The first public legal challenge to national security letters came in 2004. Nicholas Merrill, founder of a small New York Internet service provider, disputed the law's constitutionality after receiving an NSL. That year, the U.S. District Court for the Southern District of New York found the law was unconstitutional in part because there was no clear way to challenge the letters. Congress changed the law in 2006 to explicitly allow challenges.

The company in the current California case is challenging the letter as well as the gag order, arguing that the national security letter statute itself is unconstitutional. The 2006 amendment allows such a challenge, the company says.

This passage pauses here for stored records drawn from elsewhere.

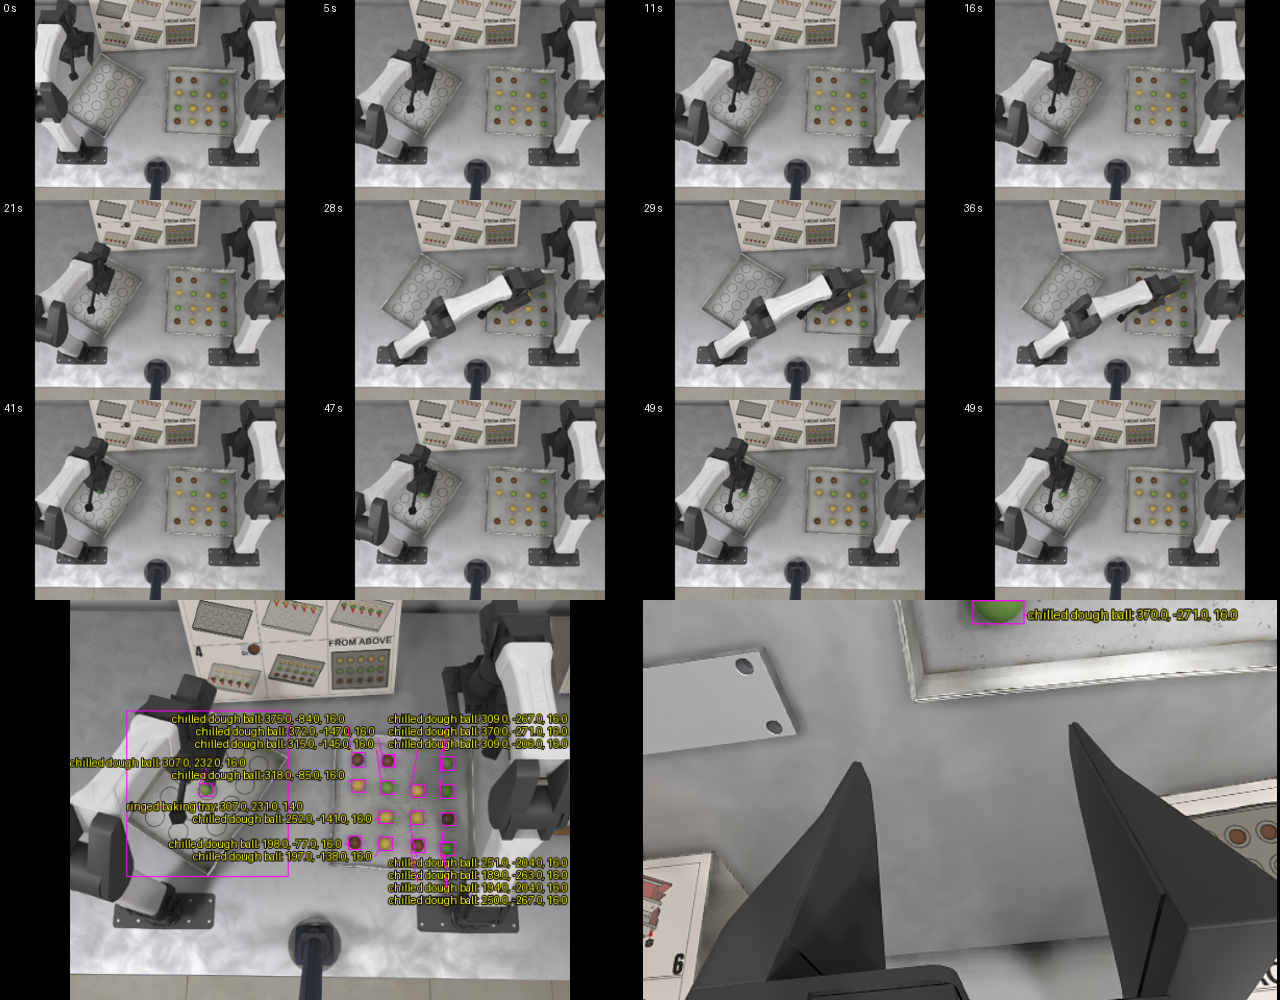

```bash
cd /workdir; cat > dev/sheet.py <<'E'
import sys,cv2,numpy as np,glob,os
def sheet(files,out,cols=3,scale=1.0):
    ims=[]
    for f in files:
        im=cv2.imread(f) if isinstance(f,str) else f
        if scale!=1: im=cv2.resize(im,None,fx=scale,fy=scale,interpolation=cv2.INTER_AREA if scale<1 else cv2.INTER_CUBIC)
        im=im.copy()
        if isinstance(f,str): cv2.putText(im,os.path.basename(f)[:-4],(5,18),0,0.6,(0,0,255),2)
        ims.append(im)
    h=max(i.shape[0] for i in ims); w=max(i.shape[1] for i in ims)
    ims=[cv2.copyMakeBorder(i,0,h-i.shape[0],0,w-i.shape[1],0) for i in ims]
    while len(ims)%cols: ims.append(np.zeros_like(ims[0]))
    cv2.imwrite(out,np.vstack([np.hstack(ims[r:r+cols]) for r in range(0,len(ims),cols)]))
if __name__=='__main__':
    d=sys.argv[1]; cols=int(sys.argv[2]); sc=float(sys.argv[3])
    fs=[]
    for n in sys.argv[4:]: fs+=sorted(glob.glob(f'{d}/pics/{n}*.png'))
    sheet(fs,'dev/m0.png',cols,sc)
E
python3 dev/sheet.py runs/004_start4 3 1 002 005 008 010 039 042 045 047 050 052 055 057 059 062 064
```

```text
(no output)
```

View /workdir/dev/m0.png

Such challenges appear to be unusual. A 2010 letter from the Office of the Attorney General indicated that over nearly two years, there were only four challenges to a letter's gag order. Statistics on challenges to the letters themselves aren't available.

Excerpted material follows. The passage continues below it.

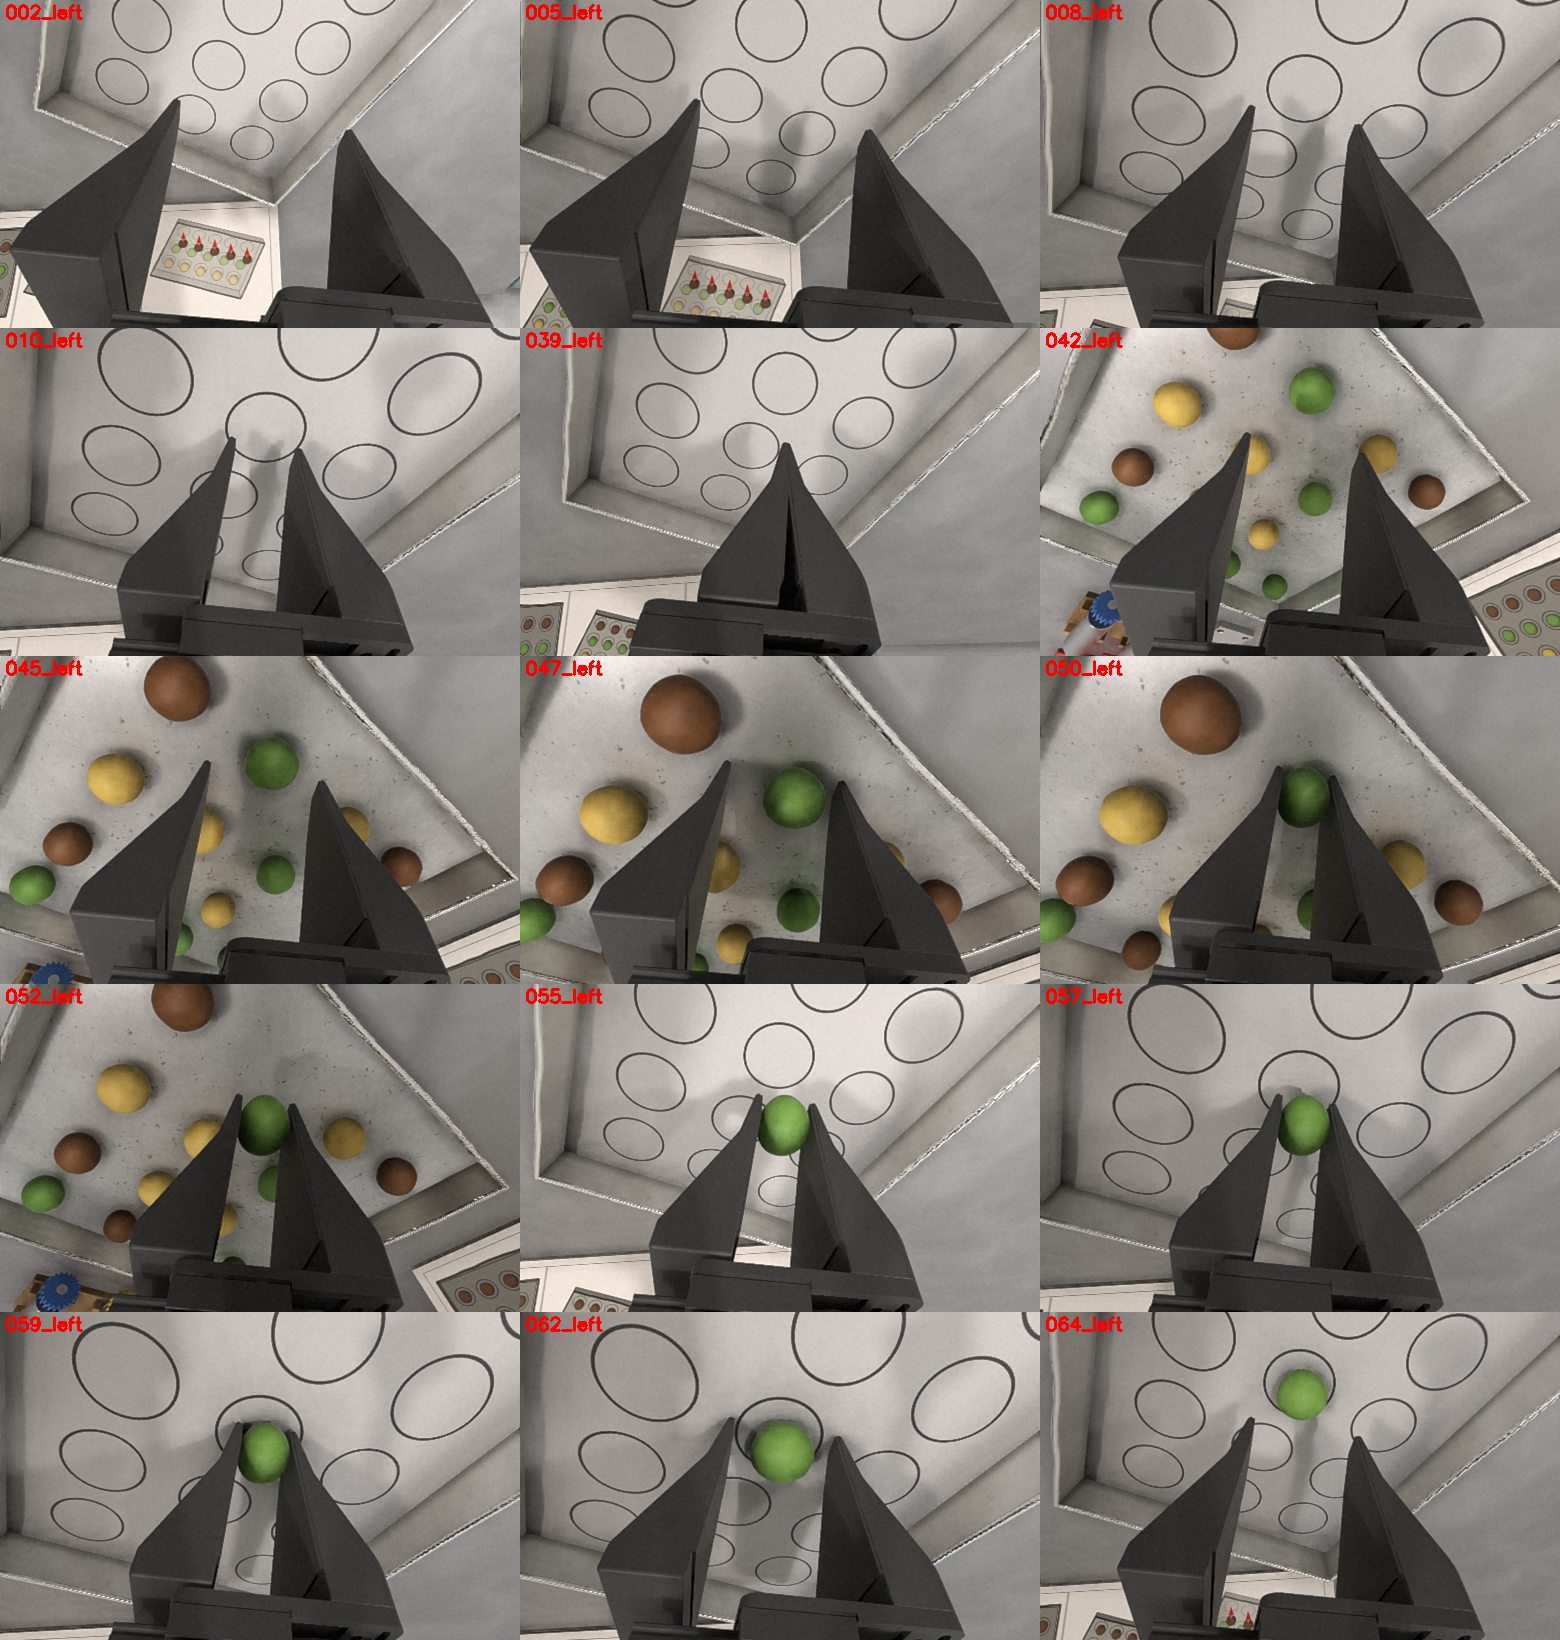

The Justice Department argues that people who get these letters can't use the 2006 amendment to contest the law itself, only to fight individual letters and secrecy orders. A challenge to the law itself would need to be brought under the Constitution, not the amendments to the law, a Justice Department spokesman said. The government also said the company is violating federal law because it "has not complied with" the request in the letter.

Rep. Jeff Flake, an Arizona Republican who crafted the 2006 amendment, said the law means that people who challenge a letter don't need to provide the information sought by the government until the court orders them to do so.

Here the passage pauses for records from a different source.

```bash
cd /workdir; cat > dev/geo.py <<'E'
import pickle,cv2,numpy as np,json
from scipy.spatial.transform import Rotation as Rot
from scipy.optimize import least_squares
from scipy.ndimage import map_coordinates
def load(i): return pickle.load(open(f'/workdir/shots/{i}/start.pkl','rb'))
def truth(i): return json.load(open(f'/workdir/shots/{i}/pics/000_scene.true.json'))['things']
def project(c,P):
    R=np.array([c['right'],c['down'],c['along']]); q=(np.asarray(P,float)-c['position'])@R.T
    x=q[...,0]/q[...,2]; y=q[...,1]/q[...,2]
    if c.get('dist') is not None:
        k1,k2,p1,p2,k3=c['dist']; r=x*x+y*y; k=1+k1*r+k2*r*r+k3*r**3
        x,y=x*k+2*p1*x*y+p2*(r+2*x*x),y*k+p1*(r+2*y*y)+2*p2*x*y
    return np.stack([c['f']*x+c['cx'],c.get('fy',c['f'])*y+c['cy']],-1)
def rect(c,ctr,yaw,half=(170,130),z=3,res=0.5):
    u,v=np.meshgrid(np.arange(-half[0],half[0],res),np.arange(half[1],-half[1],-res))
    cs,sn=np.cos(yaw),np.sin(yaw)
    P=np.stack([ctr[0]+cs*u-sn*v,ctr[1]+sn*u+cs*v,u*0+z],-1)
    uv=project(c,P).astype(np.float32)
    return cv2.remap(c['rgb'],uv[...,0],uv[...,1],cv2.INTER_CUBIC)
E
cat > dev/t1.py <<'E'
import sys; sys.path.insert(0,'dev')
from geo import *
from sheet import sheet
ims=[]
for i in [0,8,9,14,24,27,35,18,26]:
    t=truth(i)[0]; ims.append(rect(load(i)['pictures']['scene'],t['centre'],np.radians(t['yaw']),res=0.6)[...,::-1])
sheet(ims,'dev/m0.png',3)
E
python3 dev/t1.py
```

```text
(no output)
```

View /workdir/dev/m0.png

The Justice Department also argues that the court doesn't have the right to determine the constitutionality of the law in this case because of "sovereign immunity," a long-standing legal principle that exempts the government from lawsuits unless the government consents.

Orin Kerr, a professor at George Washington University Law School and former computer-crime attorney at the Justice Department, said sovereign immunity usually is applied in lawsuits against the government that seek monetary damages, not in cases disputing the constitutionality of a law.

"I would say this is a puzzling argument," he said. "There has to be a way to challenge the constitutionality of the law."

The Justice Department declined to comment on the matter of sovereign immunity.

The Justice Department's civil suit against the unnamed telecom company seeks a judge's order compelling the firm to give up the data. The government has agreed to a temporary stay of that lawsuit, a Justice Department spokesman said. But the government is still separately seeking the judge's order to compel release of the data.

Matt Zimmerman, a lawyer with the Electronic Frontier Foundation, a civil-liberties group that is representing the telecom company, said his client intends to comply with the outcome of the judicial process. "We don't appreciate the assertion that we are trying to break the law," he said.

The NSL sent to Mr. Zimmerman's client, which isn't on the regular public docket but is available for review at the U.S. District Court in the Northern District of California, states that the recipient has a right to challenge "if compliance would be unreasonable, oppressive, or otherwise unlawful."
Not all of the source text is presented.